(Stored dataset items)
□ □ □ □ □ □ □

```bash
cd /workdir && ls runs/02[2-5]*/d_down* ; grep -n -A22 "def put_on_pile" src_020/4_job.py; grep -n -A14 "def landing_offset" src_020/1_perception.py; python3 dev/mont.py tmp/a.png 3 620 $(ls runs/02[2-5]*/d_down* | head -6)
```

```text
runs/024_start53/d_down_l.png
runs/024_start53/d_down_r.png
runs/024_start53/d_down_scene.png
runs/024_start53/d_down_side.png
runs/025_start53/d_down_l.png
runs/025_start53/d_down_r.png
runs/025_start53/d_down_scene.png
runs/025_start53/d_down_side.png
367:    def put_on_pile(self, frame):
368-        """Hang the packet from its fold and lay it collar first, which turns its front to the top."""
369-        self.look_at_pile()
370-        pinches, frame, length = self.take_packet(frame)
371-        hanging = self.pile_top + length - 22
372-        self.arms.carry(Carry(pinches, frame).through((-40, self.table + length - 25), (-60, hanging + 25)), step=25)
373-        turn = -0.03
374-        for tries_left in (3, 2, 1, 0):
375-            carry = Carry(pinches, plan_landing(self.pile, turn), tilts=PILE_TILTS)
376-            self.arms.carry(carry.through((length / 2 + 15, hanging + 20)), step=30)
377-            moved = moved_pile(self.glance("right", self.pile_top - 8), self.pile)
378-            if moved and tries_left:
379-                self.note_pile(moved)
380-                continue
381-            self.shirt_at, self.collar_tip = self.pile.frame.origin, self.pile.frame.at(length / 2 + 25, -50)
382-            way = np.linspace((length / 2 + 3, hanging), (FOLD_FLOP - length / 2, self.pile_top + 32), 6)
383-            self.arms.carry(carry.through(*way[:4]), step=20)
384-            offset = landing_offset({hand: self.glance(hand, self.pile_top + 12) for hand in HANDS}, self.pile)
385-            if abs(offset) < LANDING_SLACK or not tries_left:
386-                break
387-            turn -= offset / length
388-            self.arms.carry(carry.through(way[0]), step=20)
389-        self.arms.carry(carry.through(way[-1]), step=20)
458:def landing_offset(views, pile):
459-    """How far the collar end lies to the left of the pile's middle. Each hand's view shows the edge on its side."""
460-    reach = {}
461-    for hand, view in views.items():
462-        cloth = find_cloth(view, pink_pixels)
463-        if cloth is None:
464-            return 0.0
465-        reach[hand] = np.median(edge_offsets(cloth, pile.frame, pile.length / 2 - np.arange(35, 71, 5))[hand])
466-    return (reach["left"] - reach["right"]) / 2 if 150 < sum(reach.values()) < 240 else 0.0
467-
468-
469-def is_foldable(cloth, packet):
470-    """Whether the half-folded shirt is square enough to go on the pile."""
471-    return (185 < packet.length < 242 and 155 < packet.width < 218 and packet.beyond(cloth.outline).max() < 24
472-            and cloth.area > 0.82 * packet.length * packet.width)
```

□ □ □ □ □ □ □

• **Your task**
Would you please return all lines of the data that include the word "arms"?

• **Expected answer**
372-        self.arms.carry(Carry(pinches, frame).through((-40, self.table + length - 25), (-60, hanging + 25)), step=25)
376-            self.arms.carry(carry.through((length / 2 + 15, hanging + 20)), step=30)
383-            self.arms.carry(carry.through(*way[:4]), step=20)
388-            self.arms.carry(carry.through(way[0]), step=20)
389-        self.arms.carry(carry.through(way[-1]), step=20)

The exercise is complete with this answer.